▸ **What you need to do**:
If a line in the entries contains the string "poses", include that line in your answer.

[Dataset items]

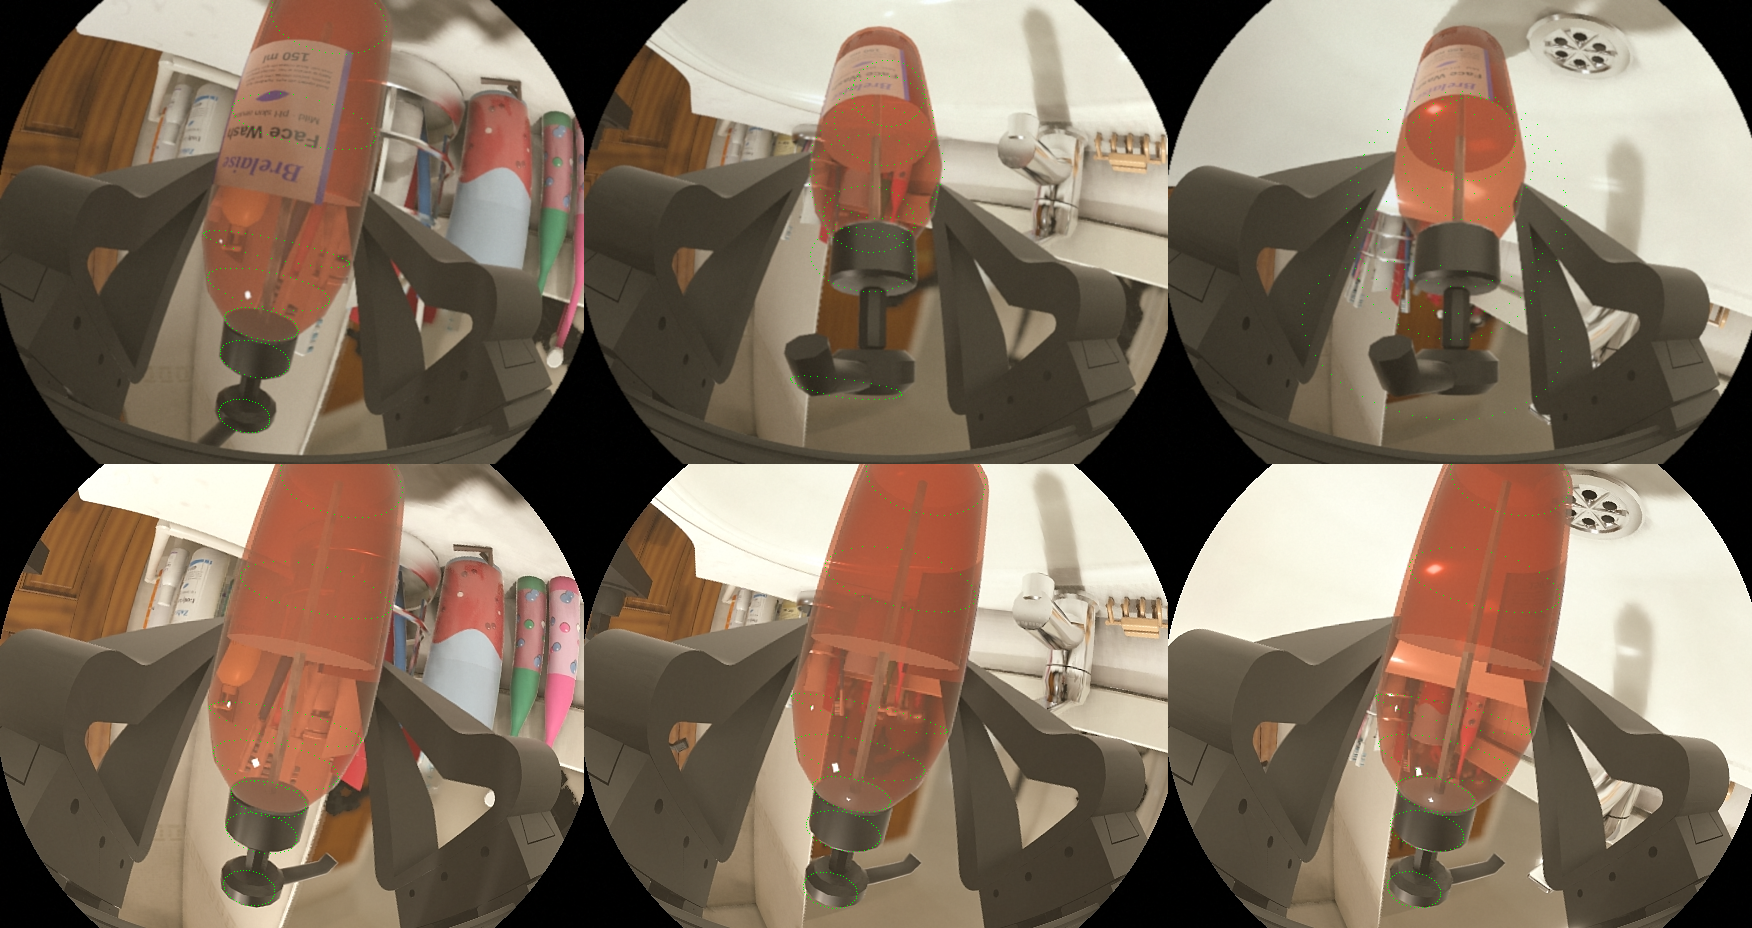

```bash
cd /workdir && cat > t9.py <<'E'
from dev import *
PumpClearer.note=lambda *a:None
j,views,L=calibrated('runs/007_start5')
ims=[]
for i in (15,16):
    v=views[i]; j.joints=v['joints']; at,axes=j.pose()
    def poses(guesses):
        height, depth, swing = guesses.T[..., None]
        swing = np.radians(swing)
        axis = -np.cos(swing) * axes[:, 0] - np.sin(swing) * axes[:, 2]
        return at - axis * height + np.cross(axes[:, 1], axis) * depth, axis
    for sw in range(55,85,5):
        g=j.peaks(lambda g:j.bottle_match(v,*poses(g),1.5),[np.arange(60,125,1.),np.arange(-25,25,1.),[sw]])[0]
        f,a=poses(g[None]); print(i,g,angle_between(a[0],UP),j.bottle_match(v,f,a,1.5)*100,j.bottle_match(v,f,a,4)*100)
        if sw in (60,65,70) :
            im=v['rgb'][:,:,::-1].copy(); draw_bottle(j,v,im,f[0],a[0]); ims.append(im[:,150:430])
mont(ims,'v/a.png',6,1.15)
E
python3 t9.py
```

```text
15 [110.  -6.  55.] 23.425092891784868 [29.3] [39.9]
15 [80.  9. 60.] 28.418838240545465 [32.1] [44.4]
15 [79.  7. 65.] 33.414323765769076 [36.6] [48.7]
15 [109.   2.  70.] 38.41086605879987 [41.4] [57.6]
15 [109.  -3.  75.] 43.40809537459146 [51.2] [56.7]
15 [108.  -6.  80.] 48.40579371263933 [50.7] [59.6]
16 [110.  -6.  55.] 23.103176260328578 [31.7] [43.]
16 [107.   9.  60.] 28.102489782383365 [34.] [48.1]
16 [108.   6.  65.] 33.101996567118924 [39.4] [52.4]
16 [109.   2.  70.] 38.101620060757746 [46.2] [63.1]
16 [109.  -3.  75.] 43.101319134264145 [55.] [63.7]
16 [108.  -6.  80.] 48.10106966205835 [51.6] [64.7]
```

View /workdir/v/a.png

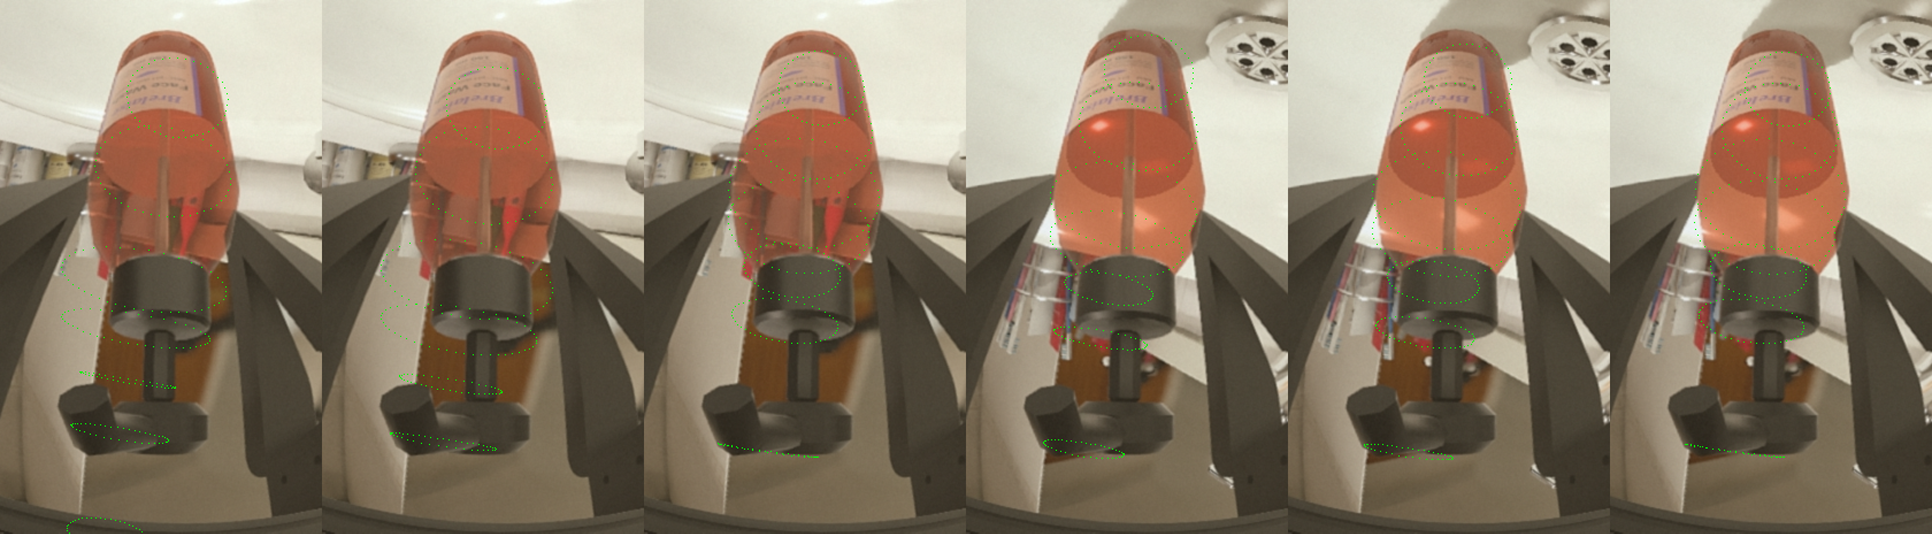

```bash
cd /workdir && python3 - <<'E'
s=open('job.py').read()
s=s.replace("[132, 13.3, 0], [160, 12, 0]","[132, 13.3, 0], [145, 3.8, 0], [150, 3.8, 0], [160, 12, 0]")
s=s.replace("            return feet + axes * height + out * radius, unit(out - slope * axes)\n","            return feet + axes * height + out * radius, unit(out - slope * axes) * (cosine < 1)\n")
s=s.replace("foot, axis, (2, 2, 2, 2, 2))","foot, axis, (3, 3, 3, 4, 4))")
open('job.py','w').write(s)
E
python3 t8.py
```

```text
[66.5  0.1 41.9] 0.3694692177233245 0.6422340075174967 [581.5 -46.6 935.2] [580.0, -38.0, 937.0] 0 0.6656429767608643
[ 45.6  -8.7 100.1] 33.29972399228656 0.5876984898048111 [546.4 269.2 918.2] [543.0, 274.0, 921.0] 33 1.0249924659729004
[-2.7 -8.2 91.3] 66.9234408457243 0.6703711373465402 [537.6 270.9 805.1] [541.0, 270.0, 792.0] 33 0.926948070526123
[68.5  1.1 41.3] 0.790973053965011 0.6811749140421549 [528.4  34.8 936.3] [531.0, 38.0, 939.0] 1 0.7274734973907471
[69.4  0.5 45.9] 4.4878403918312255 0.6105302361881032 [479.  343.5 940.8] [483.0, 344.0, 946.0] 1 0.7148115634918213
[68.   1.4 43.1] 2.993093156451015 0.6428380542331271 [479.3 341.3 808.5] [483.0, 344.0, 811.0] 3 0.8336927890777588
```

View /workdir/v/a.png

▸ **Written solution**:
    def poses(guesses):
        g=j.peaks(lambda g:j.bottle_match(v,*poses(g),1.5),[np.arange(60,125,1.),np.arange(-25,25,1.),[sw]])[0]
        f,a=poses(g[None]); print(i,g,angle_between(a[0],UP),j.bottle_match(v,f,a,1.5)*100,j.bottle_match(v,f,a,4)*100)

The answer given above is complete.